Au cœur de la jungle colombienne, dans la Sierra Nevada de Santa Marta, une randonnée mène à la Ciudad Perdida. Elle s'impose de plus en plus comme un incontournable, en Amérique du Sud.
Perdue pour les envahisseurs venus de l'autre côté de l'océan, mais pas pour les Indiens qui ont toujours connu l'existence de ces ruines emmitouflées de jungle. Et ils se sont bien gardés d'en révéler l'existence. Ce n'est qu'en 1976, que l'homme blanc « découvre » le site quand deux pilleurs de tombes qui remontaient le Buritaca, tombent complètement par hasard sur d'intrigantes marches de pierre partant à l'assaut de la montagne. Le cœur battant la chamade, ils suivent le formidable escalier qui les mène, ahuris et pantelants, jusqu'aux vestiges d'une cité tayrona abandonnée au XVIIème siècle.
Étagé entre 900 et 1200 mètres d'altitude, le site se présente comme une succession de plateformes, vestiges de maisons ou de centres cérémoniaux, reliées par de petits chemins dallés. Teyuna semble avoir été habitée depuis au moins le VIIème siècle. Seuls 40% des vestiges ont été mis à jour.

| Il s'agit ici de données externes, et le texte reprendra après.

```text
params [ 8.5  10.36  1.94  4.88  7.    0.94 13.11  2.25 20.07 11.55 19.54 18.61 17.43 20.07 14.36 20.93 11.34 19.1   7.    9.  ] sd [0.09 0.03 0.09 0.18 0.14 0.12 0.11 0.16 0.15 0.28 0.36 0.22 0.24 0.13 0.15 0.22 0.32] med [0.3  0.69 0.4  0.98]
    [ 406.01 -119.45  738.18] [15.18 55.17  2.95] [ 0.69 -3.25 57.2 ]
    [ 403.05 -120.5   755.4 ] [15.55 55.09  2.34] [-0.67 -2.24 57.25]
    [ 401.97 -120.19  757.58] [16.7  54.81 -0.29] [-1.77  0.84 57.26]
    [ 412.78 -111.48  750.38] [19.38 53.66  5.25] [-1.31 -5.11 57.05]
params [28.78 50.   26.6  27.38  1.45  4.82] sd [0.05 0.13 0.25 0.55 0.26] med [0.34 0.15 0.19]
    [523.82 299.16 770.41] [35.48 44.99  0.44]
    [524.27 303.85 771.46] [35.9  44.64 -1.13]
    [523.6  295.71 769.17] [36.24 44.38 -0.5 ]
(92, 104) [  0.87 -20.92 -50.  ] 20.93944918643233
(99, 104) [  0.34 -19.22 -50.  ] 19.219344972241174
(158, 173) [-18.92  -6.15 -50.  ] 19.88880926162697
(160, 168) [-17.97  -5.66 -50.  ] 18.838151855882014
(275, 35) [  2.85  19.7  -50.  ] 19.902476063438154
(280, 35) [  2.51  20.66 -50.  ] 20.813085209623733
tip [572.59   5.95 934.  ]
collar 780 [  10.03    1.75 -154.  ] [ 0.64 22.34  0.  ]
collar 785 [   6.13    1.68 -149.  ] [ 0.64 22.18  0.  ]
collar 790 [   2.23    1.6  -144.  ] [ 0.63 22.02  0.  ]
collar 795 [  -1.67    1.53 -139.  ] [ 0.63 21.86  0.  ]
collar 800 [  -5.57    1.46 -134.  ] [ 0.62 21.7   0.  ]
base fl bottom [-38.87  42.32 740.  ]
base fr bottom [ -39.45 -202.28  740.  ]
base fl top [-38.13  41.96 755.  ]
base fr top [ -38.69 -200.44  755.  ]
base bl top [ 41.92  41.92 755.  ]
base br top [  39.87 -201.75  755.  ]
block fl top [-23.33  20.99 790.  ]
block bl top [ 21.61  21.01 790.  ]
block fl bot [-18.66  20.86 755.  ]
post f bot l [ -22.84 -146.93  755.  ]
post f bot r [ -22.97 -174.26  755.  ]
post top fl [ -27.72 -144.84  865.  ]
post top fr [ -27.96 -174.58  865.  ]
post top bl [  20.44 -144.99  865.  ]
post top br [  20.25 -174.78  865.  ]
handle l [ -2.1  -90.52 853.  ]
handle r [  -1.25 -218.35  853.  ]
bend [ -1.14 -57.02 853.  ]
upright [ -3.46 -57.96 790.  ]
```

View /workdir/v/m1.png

Des escaliers et des plateformes dans la jungle
Ces mêmes marches, couvertes d'une pellicule de mousse traîtresse, sont toujours l'unique moyen d'accès. Des types, dont c'est probablement le métier, se sont amusés à en compter plus de deux mille. Ruisselant de sueur, ahanant comme un bœuf au labour, on parvient aux premières terrasses où une escouade de bidasses en mal de compagnie vous souhaite la bienvenue. Les malheureux, en poste depuis 5 mois, guettent la relève. Ils vous empoignent les mains comme s'ils retrouvaient de vieux copains d'enfance.
Comment c'est la vie ici ? « Mucho duro » avoue dans un souffle le sergent natif de Bogotá. Ces pieds-tendres font bien rigoler Septimo, le gardien du site, en place depuis 18 ans. Ce que redoute le plus Septimo ? Les fourmis auxquelles il a déclaré la guerre à grand renfort de produits chimiques. En creusant leurs galeries sous les esplanades, ces bougresses les déstabilisent et font vaciller les pierres.
Dans un extraordinaire décor de fougères arborescentes et de palmiers tagua, les archéologues ont dégagé les terrasses qui jadis supportaient les maisons tayronas. Ils ont restauré sans mortier ces soubassements circulaires et ont ainsi reconstitué la structure de la ville telle qu'elle était quand ses 2 000 habitants l'ont progressivement abandonnée suite aux épidémies de variole, typhus et autres rubéoles charriées par les Espagnols.
Les Tayronas qui, suite à cet exil, se scindèrent en plusieurs peuples - dont les principaux sont devenus les Kogis, Wiwas, Aruacos – ne juraient que par les courbes, les sinuosités, ménageant de grands espaces entre les édifices ronds, aux antipodes de notre urbanisation quadrillée de lignes droites et de perpendiculaires, où l'espace se doit d'être occupé au maximum.
Là-bas, sous les larges feuilles des yagrumos, un petit sentier étouffé par la verdure s'enfonce à flanc de montagne en direction d'El Tigre, une autre cité encore plus perdue, à 4 heures de marche et qui n'a pas encore été dégagée. Il y aurait ainsi 25 autres villages disséminés dans la vallée du Haut Buritaca sous un épais manteau de forêt. On aurait presque envie de continuer, machette à la main.